DNS server library for node.js (fork of trevoro/node-named)

Readme

named-server - DNS Server in Node.js

Named-server (a fork of trevoro/node-named) is a lightweight DNS server written in pure javascript. It has limited support for the DNS spec, but aims to implement all of the common functionality that is in use today.

This fork was created as the original node-named module was not actively maintained anymore.

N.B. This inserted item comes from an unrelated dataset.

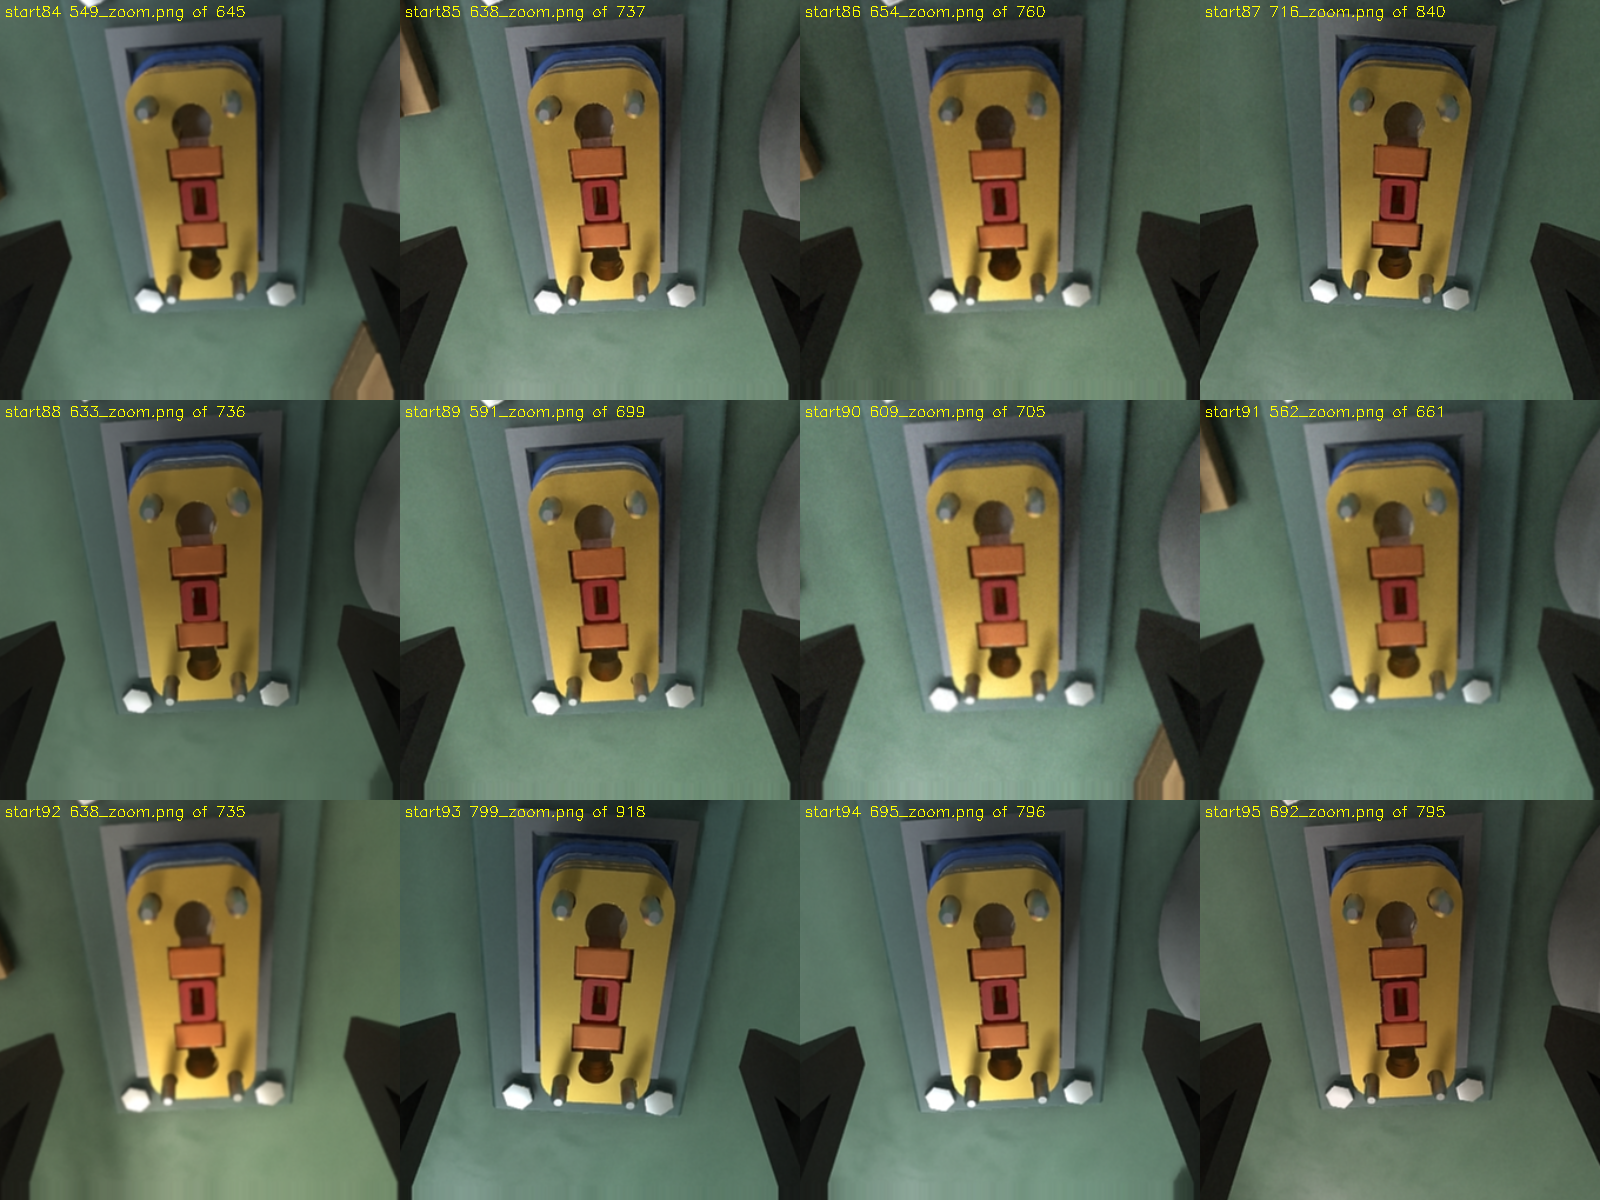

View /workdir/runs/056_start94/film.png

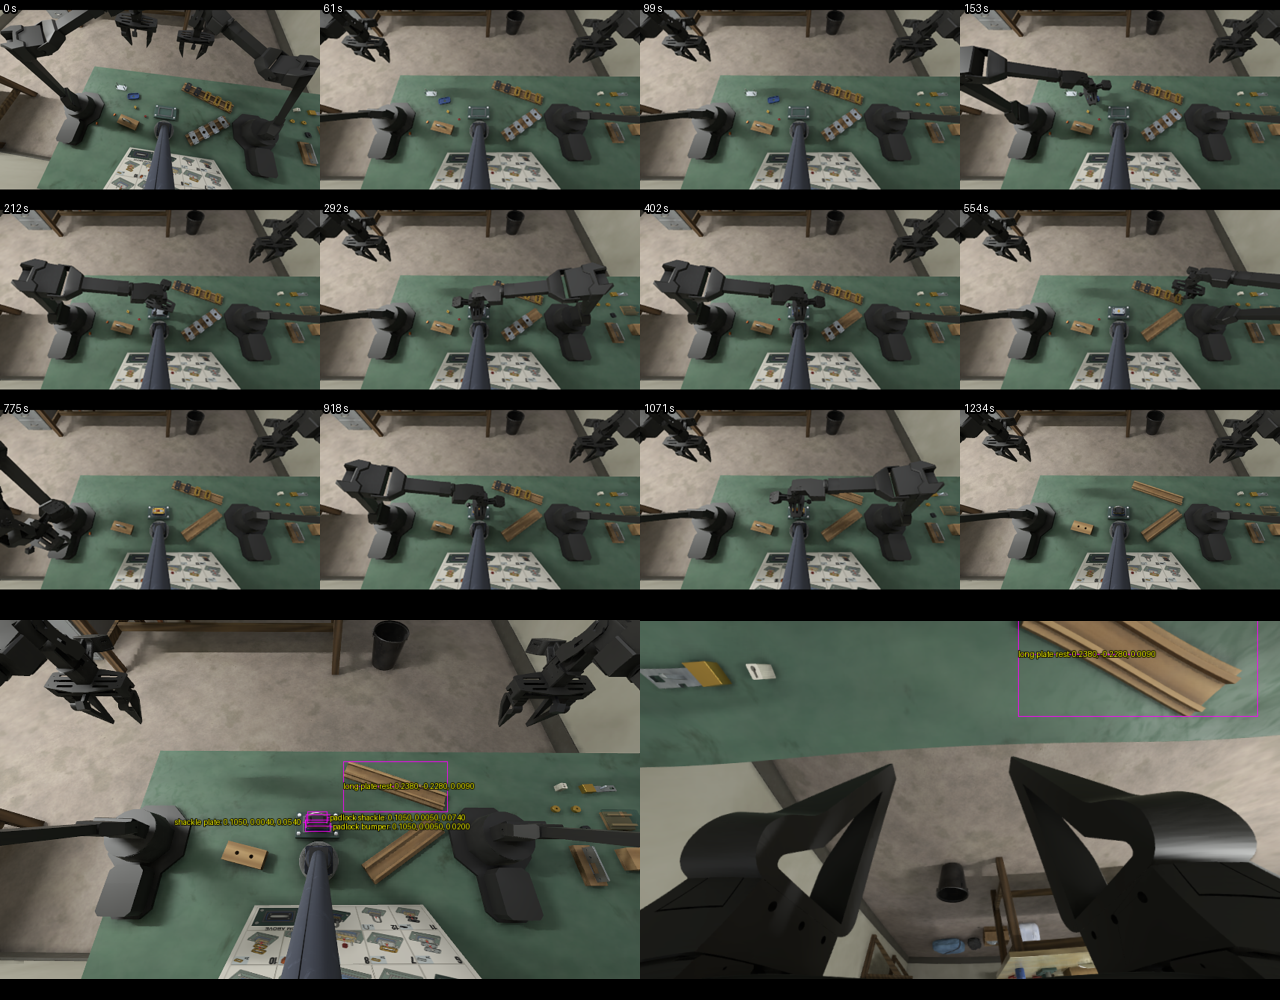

The fork has, until now:

  • Added PTR records
  • Added method to add Authority and Additional answers to response
  • Fixed IPv4 address binding (Error binding to ipv4 interface: EINVAL)
  • Fixed bug where an invalid response was being sent if the query had some additional records

Installation

$ npm install named-server

Creating a DNS Server

const named = require('named-server')
const server = named.createServer()
var ttl = 300

server.listen(9999, '127.0.0.1', function() {
    console.log('DNS server started on port 9999')
});

server.on('query', function(query) {
    var domain = query.name()
    console.log('DNS Query: %s', domain)

    var target = new named.SOARecord(domain, {serial: 12345})
    query.addAnswer(domain, target, ttl)

    server.send(query)
});

Creating DNS Records

node-named provides helper functions for creating DNS records. The records are available under 'named.record.NAME' where NAME is one of ['A', 'AAAA', 'CNAME', 'PTR', 'SOA', 'MX', 'NS', 'TXT, 'SRV']. It is important to remember that these DNS records are not permanently added to the server. They only exist for the length of the particular request. After that, they are destroyed. This means you have to create your own lookup mechanism.

var named = require('named-server');

var soaRecord = new named.SOARecord('example.com', {serial: 201205150000});
console.log(soaRecord);

Supported Record Types

The following record types are supported

  • A (ipv4)
  • AAAA (ipv6)
  • CNAME (aliases)
  • PTR (reverse lookups)
  • SOA (start of authority)
  • MX (mail server records)
  • NS (nameserver entries)
  • TXT (arbitrary text entries)
  • SRV (service discovery)

Logging

node-named uses http://github.com/trentm/node-bunyan for logging. It's a lot nicer to use if you npm install bunyan and put the bunyan tool in your path. Otherwise, you will end up with JSON formatted log output by default.

Replacing the default logger

You can pass in an alternate logger if you wish. If you do not, then it will use bunyan by default. Your logger must expose the functions 'info', 'debug', 'warn', 'trace', 'error', and 'notice'.

TODO

  • Better record validation
  • Create DNS client for query recursor
  • Add support for TCP AXFR requests

Tell me even more...

When DNS was designed it was designed prior to the web existing, so many of the features in the RFC are either never used, or were never implemented. This server aims to be RFC compliant, but does not implement any other protocol other than INET (the one we're all used to), and only supports a handful of record types (the ones that are in use on a regular basis).